In November, National Book Critics Circle members will begin nominating and voting for the fourth John Leonard award for first book in any genre. In the run-up to the first round of voting, we'll be posting a series of #NBCCLeonard blog essays on promising first books. The third in our series is NBCC member Anita Felicelli on Emma Cline's The Girls (Random House).
What makes Emma Cline's dark debut The Girls so intoxicating is her ability to render with precision the turbulent emotions and observations lying just beneath both ordinary and extraordinary events. She's the kind of writer who identifies an experience so perfectly—both its texture and it's core—that you realize the existence of an emotion you might not have realized was there lurking under the surface of your own life.
In her depiction of a Northern California girlhood tilting towards darkness, Cline takes a subject matter that has only relatively recently been given its critical due —the individual consciousness of a teenage girl. The Girls unearths within that terrain all the insight and verve of literature on topics considered loftier.
As a fourteen-year-old in 1969, Evie Boyd spots a group of older girls at a park in Petaluma “sleek and thoughtless as sharks breaching the water.” Evie appears to be middle-class and utterly ordinary, the granddaughter of a film actress and the daughter of parents recently divorced. The older girls are thrillingly different than her best friend Connie, of whom she says “I'd always liked her in a way I never had to think about, like the fact of my own hands.”
Black-haired Suzanne catches Evie's eye right away. Later on, she's captured in a photograph and described as “feral.” The physicality of Evie's interest in Suzanne is interesting. Although the connection seems primarily like an intense emotional attraction on Evie's part, it is also sexual desire.
We know that Evie isn't there on the night of the murders from the beginning. The older Evie tells us that right off the bat. However, Cline build suspense in the novel by showing Evie's gradual descent into the world of a cult leader's girls, first stealing toilet paper for Suzanne, and then stealing from her mother. It would be tempting to focus solely on Evie's own relentless, shapeless willingness to self-destruct, but Evie's crush on Suzanne isn't complete delusion. In a small gesture that seems cruel in the moment, Suzanne saves Evie from herself.
The Girls is often described in connection with its mirroring of certain aspects of the Charles Manson murders. Perhaps this is because the connection to Manson is the commercial hook of a book that is unabashedly, luxuriously literary in its style. The Girls features a cult leader, Russell, whose inclination towards immediately urging his girls towards fellatio is apparently patterned after Manson.
Another writer might have mined the relationship between Suzanne and Russell, the cult leader. But what makes The Girls so fascinating and rich is not it's tackling of an American crime, but its exploration of the wild emotional attraction girls, especially those of a certain age, have to other girls. Unlike heterosexual crushes, a young girl's emotional same-sex crush doesn't follow any particular social conventions, and has nothing to bound it or define it or restrict it. The lack of language is also a lack of norms, and it leaves an absence that can be filled with greater darkness, perhaps, than relationships that have been more carefully coded and circumscribed for social order.

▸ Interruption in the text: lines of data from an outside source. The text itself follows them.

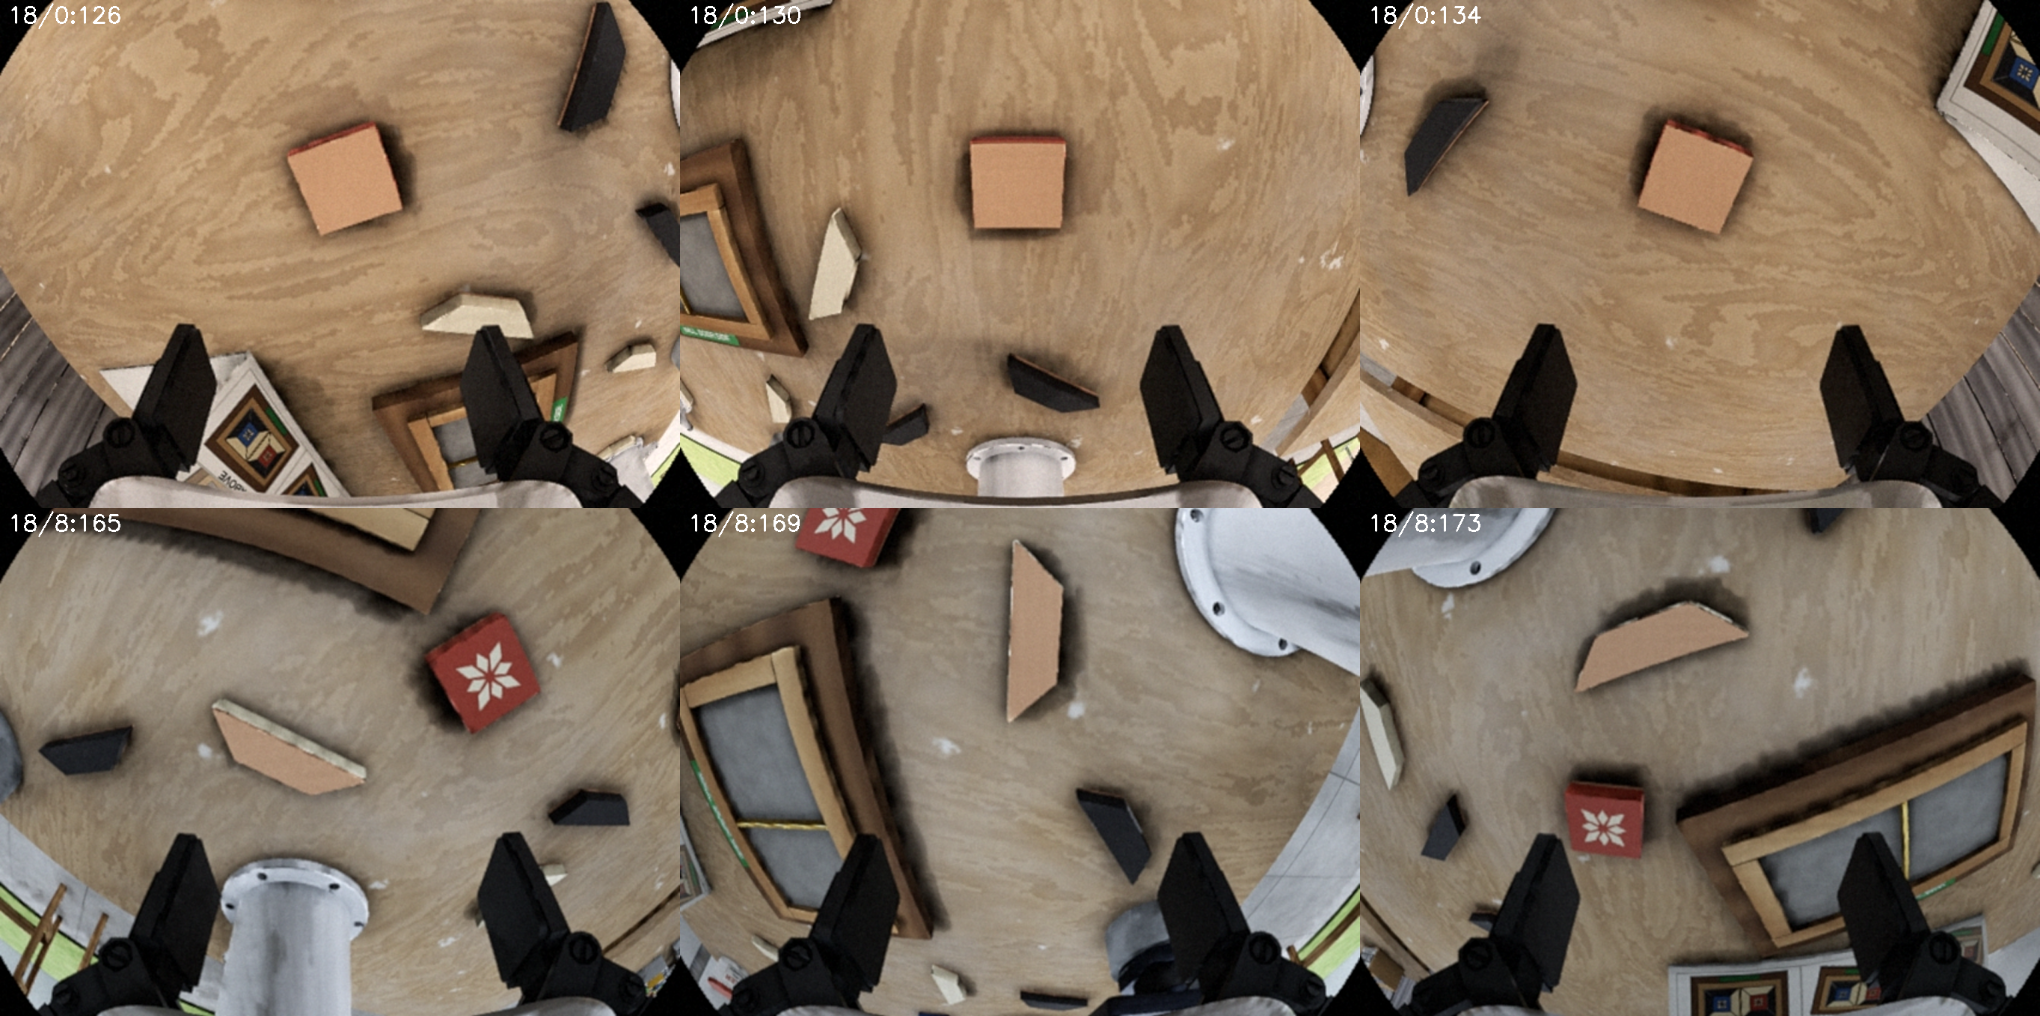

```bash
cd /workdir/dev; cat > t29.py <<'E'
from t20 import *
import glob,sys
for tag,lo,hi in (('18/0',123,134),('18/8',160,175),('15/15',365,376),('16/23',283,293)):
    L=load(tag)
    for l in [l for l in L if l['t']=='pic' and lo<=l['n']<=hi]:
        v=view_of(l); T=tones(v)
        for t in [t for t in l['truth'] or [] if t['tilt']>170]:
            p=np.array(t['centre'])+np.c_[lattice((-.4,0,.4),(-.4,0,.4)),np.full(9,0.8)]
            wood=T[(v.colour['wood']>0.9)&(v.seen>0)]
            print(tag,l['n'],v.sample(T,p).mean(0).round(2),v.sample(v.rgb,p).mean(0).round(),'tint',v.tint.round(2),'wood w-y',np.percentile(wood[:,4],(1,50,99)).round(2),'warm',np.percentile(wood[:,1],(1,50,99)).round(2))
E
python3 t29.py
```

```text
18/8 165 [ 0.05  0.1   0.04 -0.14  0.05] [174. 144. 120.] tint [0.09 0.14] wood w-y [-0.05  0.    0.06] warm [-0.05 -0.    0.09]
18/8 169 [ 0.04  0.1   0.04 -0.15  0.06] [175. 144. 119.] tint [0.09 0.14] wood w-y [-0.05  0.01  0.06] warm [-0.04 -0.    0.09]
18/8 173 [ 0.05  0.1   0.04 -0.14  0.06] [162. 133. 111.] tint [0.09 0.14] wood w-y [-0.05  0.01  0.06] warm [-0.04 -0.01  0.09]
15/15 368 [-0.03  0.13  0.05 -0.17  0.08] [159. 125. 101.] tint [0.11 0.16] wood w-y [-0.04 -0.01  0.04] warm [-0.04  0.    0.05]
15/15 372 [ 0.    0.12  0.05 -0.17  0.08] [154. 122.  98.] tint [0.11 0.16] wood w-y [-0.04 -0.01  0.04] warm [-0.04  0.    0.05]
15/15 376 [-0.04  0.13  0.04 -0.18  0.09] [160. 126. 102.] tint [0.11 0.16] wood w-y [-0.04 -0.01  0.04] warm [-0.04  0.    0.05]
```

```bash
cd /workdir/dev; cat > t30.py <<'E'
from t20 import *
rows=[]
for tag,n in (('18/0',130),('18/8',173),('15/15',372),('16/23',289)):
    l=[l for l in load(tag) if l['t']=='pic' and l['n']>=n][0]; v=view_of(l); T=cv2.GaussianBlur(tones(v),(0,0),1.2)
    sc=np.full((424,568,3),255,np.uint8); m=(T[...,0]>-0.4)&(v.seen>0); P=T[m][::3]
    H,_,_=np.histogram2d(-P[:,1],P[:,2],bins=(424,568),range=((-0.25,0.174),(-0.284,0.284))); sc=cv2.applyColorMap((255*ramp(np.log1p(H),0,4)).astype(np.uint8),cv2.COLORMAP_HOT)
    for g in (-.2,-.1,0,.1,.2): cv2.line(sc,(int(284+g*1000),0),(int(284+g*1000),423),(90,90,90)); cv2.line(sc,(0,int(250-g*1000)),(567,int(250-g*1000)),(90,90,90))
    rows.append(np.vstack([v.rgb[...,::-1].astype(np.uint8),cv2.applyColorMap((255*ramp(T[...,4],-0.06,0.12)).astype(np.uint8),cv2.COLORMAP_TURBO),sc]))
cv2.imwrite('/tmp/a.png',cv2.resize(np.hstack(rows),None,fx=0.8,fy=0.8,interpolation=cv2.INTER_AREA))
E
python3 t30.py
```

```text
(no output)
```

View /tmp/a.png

In adolescence especially, the allure of danger is conflated with connection. Years after her friendship with Suzanne, Evie notes, “I wished I'd stayed safely in my bedroom in the dry hills near Petaluma, the bookshelves packed tight with the gold-foil spines of my childhood favorites. And I did wish that. But some nights, unable to sleep, I peeled an apple slowly at the sink, letting the curl lengthen under the glint of the knife. The house dark around me. Sometimes it didn't feel like regret. It felt like a missing.”
Older Evie is a live-in aide, in between jobs, staying at an old boyfriend's house when the old boyfriend's son Julian and his girlfriend Sasha show up. Sasha is as formless and susceptible to influence as Evie was. Or so Evie imagines.
While this contemporary storyline may seem slight and inconsequential, in it there is the timelessness of a younger woman's needy, but almost parasitic relationship with an older woman she hopes to be, that one day she will fear she's become—that nicely dovetails with the primary story of Evie's crush on Suzanne. I was reminded of the final scene of All About Eve when, on the night of Eve's triumph and her undoing, a young anonymous woman holds up the Sarah Siddons award and apes Eve, bowing at herself in the mirror, an audience of one.
The brilliance of The Girls occurs sentence to sentence. The language is never merely pretty or showy, but derives most of its dazzling beauty from its willingness to provide a language for what is so often left unspoken. The Girls articulates the emptiness and desperate longing for connection that might allow a young woman who is well-off, but feels herself to be mediocre and ordinary under the male gaze, to follow another woman into darkness and depravity.
What does the young object of the male gaze look at? Men sometimes, but perhaps just as often at the slightly older version of herself, at what she might soon become.
Anita Felicelli is a writer whose nonfiction has appeared in the New York Times, Salon, San Francisco Chronicle, Los Angeles Review of Books, and The Rumpus. She lives in Northern California, where she's working on a short story collection and a novel.